The Book of Atlantis Black
The Search for a Sister Gone Missing
Once, riot grrrl Atlantis Black’s star was on the rise, but success evaded her, replaced by darkness. Still, the enigmatic musician had the perspicacity to ensure that her legacy would endure via unanswerable questions, many of which are wrangled in her sister Betsy Bonner’s piercing true crime investigation, The Book of Atlantis Black.
Though Bonner’s love for, and fascination with, her sister is apparent throughout the text, her shifting perceptions of charismatic Atlantis also reveal the degree to which Atlantis’s appeal rested on a dangerous edge. Atlantis, born Nancy but prone to personal reinvention, is variously shown to have been a survivor and a manipulator, stalked and obsessive, and protective and cruel. She may have inherited her mother’s depression; she is known to have attempted suicide; and she was vivacious and creative in ferocious bursts.
Bonner juggles Atlantis’s contradictions as she works to tell her sister’s story in an objective manner. Not even Atlantis’s end is approached with certainty: was the body that Bonner’s mother identified in a Tijuana morgue actually Atlantis’s, or did Atlantis manage a magnificent deception? Was Atlantis’s story a familiar tragedy, marked by abuse, drugs, and death, or was she more mythical than that: the victim of government conspiracies and a participant in grandiose love affairs?

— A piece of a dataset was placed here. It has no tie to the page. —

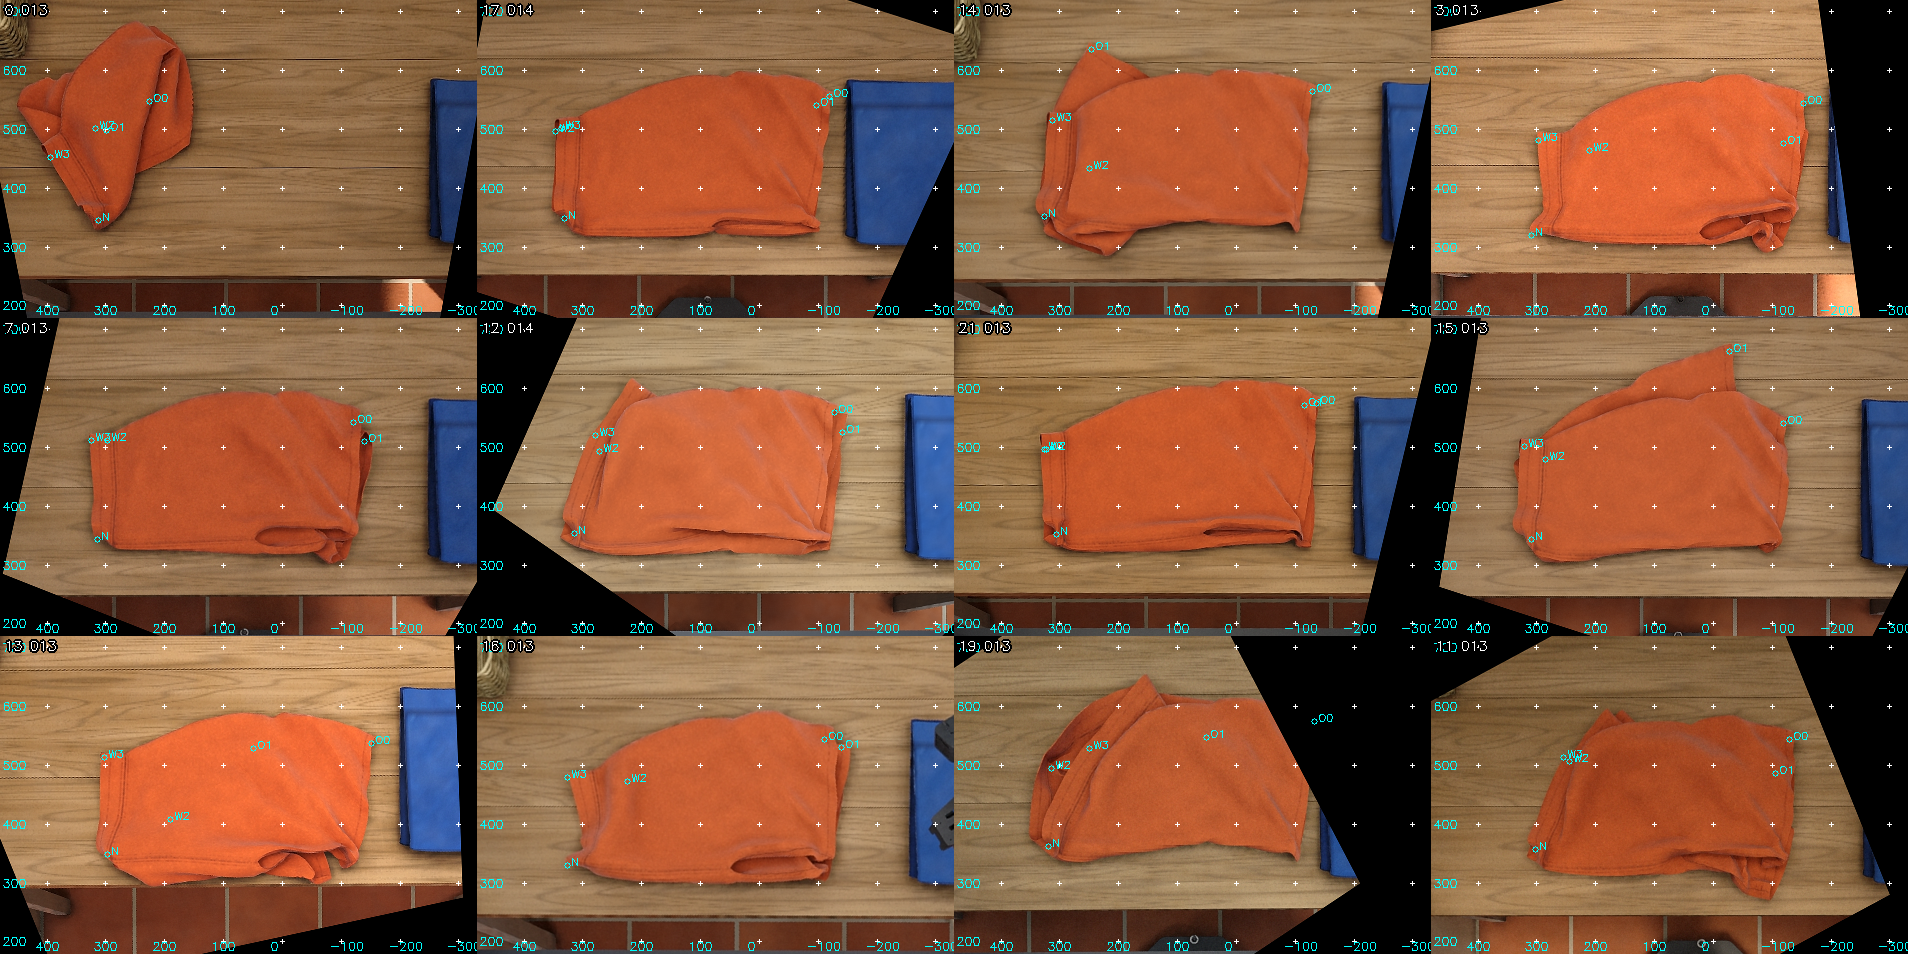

It becomes clear that people around Atlantis thirsted to believe her stories; it becomes certain that some element of her untamed spirit kept on roaming past her pronounced death.
Even more engrossing than the book’s persistent mysteries is Bonner’s hunger to understand her enigmatic sister, and to populate the empty spaces that Atlantis opened in the universe with truths. Resisting definitive pronouncements, The Book of Atlantis Black assumes the qualities of the departed musician herself: marked by yearning, it revolves around absences and is irresistible to the end.